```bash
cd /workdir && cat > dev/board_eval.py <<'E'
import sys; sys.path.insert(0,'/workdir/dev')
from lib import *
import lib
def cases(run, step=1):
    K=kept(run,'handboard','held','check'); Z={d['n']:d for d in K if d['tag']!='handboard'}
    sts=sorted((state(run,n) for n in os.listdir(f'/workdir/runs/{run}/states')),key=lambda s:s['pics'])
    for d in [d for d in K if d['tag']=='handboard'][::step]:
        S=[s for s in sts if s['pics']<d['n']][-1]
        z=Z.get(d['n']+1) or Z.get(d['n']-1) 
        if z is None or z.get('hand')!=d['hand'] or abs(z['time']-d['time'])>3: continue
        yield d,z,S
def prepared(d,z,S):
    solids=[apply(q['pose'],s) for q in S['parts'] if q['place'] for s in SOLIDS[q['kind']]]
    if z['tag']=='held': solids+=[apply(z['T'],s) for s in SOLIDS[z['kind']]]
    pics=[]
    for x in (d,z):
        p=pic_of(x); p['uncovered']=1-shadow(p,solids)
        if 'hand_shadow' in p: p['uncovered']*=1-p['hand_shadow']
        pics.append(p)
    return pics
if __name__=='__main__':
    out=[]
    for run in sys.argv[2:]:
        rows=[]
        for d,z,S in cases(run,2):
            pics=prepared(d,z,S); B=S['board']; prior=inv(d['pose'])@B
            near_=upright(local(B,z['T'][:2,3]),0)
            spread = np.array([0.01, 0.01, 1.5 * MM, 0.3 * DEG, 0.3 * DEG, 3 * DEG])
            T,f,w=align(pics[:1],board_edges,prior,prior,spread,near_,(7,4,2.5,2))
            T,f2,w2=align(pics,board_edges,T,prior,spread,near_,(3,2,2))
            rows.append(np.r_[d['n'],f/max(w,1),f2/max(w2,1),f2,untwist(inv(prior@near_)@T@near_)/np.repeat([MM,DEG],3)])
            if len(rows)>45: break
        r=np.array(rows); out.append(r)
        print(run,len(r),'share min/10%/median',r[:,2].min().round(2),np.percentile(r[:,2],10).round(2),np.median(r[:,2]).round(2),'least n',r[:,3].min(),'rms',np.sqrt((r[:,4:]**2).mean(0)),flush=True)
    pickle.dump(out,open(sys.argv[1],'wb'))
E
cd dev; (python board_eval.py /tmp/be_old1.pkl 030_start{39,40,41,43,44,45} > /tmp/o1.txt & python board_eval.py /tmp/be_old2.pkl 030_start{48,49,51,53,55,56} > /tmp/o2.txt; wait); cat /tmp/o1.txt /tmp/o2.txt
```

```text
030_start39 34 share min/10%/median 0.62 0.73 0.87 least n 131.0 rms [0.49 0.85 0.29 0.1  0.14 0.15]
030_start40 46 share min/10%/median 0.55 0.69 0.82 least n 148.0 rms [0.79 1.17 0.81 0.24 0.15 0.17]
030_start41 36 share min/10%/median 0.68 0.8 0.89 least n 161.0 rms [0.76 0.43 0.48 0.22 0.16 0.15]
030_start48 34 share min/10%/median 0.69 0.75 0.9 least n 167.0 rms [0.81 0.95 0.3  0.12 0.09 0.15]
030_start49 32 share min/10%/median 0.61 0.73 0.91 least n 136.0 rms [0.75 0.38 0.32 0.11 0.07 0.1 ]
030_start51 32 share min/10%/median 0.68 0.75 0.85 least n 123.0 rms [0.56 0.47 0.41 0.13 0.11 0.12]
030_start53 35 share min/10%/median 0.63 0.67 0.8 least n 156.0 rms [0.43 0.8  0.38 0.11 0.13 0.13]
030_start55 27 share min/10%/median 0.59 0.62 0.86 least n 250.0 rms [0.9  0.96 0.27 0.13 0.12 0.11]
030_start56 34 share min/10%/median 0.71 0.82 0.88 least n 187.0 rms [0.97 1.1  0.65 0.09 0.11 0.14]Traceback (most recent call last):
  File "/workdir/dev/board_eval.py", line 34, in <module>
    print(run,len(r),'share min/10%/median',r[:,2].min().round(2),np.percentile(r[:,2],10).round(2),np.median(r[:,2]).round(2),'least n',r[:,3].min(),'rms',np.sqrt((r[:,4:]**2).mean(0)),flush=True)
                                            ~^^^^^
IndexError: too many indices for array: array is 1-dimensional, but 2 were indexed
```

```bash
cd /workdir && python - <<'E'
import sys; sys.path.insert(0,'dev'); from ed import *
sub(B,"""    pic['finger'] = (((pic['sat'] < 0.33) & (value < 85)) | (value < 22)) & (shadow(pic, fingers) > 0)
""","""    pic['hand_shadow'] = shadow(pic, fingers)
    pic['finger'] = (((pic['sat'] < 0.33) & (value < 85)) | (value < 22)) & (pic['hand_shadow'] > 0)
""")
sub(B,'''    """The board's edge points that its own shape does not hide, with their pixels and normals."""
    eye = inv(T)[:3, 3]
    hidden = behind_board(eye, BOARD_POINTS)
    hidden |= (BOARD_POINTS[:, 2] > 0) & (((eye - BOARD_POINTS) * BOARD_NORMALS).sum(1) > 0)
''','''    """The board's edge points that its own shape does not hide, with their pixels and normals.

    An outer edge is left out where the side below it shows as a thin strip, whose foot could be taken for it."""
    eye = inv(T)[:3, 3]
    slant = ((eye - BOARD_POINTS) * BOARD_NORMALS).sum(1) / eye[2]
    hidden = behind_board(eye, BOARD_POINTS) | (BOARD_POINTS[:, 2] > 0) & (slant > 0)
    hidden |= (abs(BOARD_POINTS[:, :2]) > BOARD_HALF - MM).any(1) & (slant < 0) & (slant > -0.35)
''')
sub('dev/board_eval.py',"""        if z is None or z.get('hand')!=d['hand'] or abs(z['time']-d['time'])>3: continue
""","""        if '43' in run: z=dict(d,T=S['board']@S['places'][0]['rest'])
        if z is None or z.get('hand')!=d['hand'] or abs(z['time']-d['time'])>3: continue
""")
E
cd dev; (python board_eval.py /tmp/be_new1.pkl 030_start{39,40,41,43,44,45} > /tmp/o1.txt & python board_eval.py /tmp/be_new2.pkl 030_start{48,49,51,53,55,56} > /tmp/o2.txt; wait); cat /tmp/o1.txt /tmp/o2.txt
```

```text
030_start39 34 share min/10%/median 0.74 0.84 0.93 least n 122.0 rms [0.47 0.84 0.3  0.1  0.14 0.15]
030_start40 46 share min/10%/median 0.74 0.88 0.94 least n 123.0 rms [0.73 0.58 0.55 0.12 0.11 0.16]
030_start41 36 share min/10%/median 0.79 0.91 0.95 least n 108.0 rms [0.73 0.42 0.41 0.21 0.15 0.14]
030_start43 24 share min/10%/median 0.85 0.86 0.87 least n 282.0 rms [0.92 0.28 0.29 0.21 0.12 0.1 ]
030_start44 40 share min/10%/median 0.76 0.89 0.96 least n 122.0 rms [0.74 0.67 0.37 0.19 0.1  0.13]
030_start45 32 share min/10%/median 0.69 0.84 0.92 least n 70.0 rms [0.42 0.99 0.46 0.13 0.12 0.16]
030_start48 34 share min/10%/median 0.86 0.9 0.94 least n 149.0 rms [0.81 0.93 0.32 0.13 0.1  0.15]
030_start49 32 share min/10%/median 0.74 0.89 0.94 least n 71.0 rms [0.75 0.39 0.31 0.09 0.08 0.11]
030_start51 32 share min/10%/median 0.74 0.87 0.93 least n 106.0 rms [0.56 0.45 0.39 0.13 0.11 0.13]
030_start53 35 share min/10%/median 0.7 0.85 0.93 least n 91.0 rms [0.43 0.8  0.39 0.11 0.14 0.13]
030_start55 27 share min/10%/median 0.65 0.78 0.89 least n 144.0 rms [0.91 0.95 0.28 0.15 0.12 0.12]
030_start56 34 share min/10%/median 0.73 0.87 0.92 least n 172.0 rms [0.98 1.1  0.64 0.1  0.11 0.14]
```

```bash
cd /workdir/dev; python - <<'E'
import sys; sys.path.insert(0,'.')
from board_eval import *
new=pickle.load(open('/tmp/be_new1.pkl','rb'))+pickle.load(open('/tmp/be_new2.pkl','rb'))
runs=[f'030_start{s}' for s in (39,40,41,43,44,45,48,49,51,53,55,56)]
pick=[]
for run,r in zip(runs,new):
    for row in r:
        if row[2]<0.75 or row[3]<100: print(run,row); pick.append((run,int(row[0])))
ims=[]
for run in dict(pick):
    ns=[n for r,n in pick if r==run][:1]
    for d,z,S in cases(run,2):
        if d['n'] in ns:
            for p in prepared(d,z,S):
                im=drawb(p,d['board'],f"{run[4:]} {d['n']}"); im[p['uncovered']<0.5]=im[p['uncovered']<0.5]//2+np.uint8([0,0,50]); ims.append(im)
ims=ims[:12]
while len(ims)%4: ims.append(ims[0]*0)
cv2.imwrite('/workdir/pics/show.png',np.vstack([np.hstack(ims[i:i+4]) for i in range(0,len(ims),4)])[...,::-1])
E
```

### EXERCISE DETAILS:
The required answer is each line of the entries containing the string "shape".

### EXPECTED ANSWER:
sub(B,'''    """The board's edge points that its own shape does not hide, with their pixels and normals."""
''','''    """The board's edge points that its own shape does not hide, with their pixels and normals.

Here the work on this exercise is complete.